Wednesday, February 18, 2009

My Silent Spring

I know that uttering the word spring on February 18 does nothing but set up false hope, so I'm hoping that by placing the word here on my computer screen I will keep my silent spring firmly in the realm of actual hope. Although there is still quite a bite in the air and the trees stand as stark and barren as they did in January, today was the first day where I could feel the change is coming. Sometimes I think I actually like this part of the year the best. It's still cold and the snow could fly tomorrow, but there is that real promise of spring. It is the anticipation that I love the best. Perhaps it's the same reason I never minded not being in love. When you're not in love, you know you will get to fall all over again. But once all the beautiful summer days come, I find myself missing the anticipation. This time of year feels full of promise and better things to come. It's like being a four-year-old on Christmas eve but for weeks at a time. I love this time of year.

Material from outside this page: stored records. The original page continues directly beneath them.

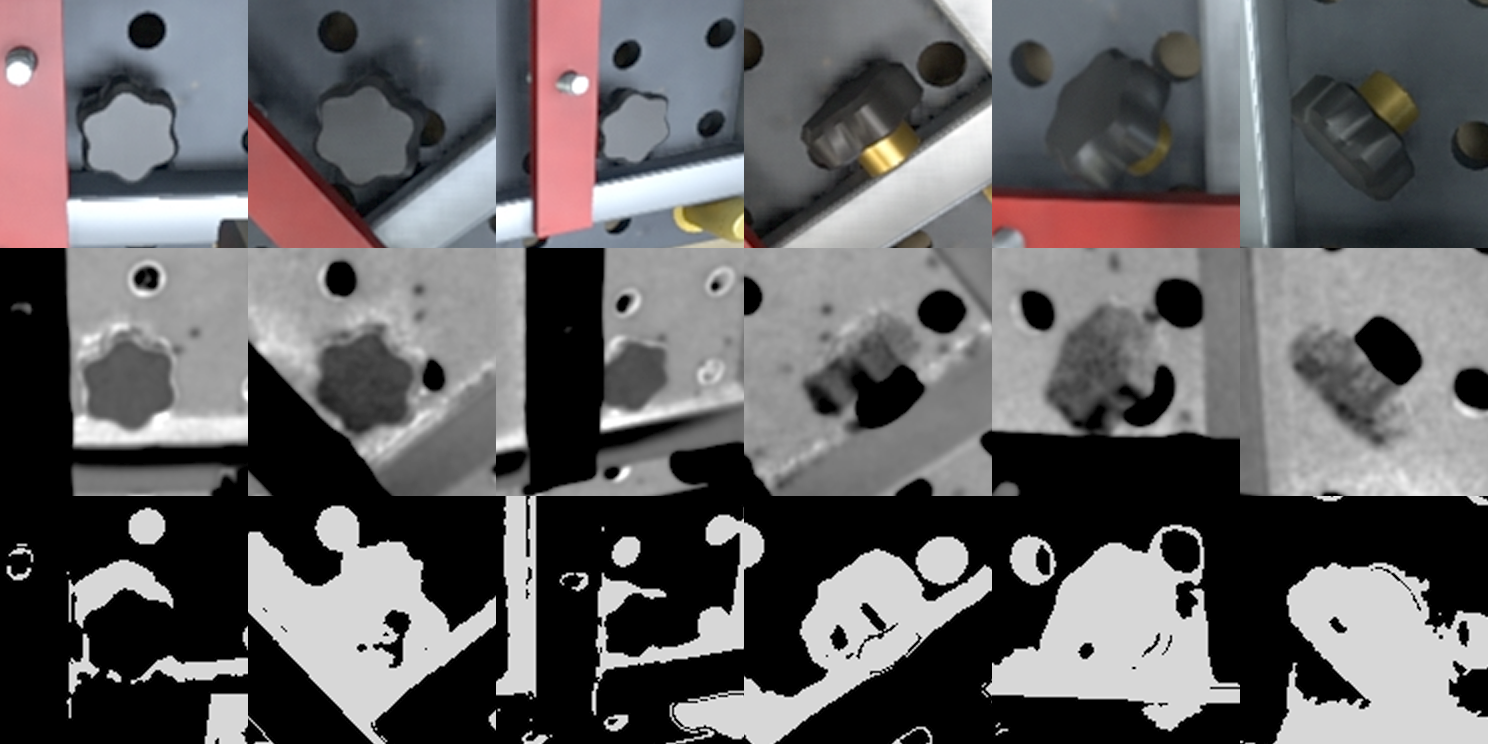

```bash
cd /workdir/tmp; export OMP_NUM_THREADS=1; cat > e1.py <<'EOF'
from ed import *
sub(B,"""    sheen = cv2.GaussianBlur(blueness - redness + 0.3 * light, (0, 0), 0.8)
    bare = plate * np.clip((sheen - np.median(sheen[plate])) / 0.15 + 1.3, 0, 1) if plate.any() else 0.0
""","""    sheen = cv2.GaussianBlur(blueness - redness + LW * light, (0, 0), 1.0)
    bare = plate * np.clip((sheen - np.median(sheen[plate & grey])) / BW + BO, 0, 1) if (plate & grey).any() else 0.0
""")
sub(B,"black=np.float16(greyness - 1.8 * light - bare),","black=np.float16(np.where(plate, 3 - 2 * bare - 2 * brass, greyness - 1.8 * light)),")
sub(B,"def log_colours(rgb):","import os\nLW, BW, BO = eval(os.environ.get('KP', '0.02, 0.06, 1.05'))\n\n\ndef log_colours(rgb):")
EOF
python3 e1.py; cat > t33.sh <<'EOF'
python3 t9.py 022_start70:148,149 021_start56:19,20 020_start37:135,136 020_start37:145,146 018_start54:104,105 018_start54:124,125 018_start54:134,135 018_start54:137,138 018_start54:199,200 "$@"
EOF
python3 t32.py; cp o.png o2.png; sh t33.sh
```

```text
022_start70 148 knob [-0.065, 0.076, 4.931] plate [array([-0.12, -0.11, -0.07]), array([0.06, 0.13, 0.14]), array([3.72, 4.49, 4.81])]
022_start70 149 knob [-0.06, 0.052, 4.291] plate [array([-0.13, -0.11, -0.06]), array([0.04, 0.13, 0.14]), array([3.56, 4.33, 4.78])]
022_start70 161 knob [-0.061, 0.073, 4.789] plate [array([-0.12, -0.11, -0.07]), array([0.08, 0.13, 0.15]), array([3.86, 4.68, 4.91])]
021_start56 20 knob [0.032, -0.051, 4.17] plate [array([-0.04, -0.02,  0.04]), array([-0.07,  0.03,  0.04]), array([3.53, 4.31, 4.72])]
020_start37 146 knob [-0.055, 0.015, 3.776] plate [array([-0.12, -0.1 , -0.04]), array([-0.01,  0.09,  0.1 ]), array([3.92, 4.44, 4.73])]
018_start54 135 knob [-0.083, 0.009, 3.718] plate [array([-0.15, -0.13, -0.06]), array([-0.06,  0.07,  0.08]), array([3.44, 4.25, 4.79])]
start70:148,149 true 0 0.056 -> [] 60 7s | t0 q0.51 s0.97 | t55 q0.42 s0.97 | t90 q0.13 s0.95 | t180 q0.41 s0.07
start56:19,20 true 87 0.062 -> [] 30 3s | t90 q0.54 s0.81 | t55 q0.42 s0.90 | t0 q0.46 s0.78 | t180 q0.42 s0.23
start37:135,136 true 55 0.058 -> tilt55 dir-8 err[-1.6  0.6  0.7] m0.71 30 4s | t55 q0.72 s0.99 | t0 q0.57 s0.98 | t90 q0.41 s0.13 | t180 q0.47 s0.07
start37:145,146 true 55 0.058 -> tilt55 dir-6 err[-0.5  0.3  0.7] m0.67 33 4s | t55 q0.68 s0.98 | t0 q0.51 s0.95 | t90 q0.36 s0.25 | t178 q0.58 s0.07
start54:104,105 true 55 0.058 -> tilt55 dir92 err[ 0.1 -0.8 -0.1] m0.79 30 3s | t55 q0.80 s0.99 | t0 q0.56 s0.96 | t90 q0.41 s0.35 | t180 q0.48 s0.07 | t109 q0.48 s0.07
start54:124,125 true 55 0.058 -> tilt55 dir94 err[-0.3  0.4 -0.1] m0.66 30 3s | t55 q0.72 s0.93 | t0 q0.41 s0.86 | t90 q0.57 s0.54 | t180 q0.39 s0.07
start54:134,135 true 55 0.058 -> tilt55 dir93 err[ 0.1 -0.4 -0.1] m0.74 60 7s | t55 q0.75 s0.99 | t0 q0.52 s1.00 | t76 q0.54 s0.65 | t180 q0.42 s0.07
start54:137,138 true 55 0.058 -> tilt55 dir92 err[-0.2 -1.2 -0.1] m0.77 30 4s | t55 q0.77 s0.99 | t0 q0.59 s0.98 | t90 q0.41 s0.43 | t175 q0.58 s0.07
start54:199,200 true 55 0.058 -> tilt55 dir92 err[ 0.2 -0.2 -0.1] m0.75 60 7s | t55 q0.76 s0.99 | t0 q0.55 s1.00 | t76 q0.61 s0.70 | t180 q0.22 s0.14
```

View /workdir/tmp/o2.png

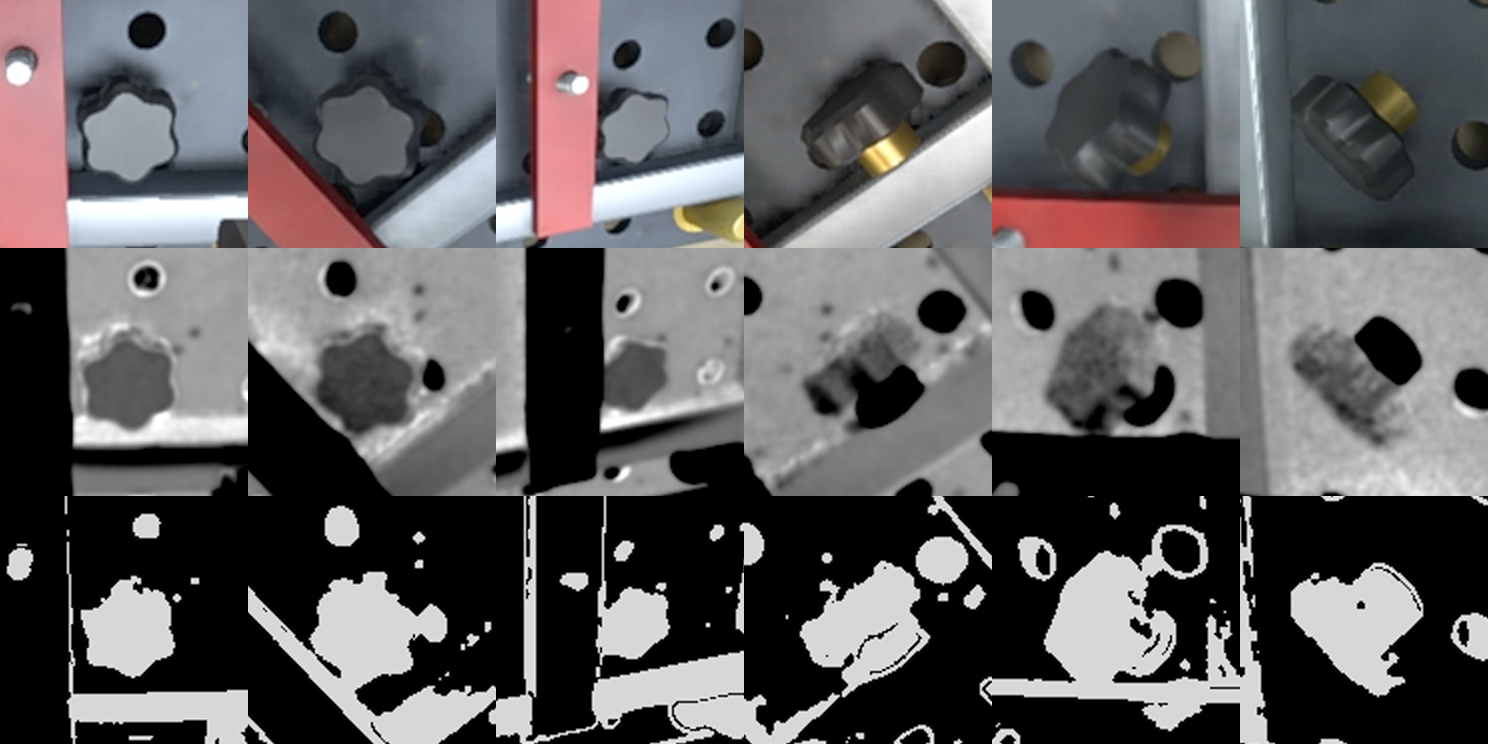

Although the change is subtle, I know I'm not alone in my anticipation. Everything was different today. The neighbors smiled a little bigger and Kira's tail wagged a little wider (to the detriment of the skaters and runners who thought they might be able to share Kira's sidewalk). People took five minutes to talk to each other, a welcome change from the bundled up, split-second exchanges people share during the months where the goal is to get from warm spot to warm spot as quickly as possible. To top it all off, as Kira and I walked through the neighborhood I saw what my scientific eye was waiting for . . . irrefutable proof that spring is coming. Under the curled up, brown leaves of last year's pansies, I saw small green shoots and leaves springing up, ready to relieve the tired winter foliage of its ugly place-holding duties. I'm not ready to yell it out quite yet, but spring is definitely rooted in the realm of hopeful possibilities. You can't argue with the pansies.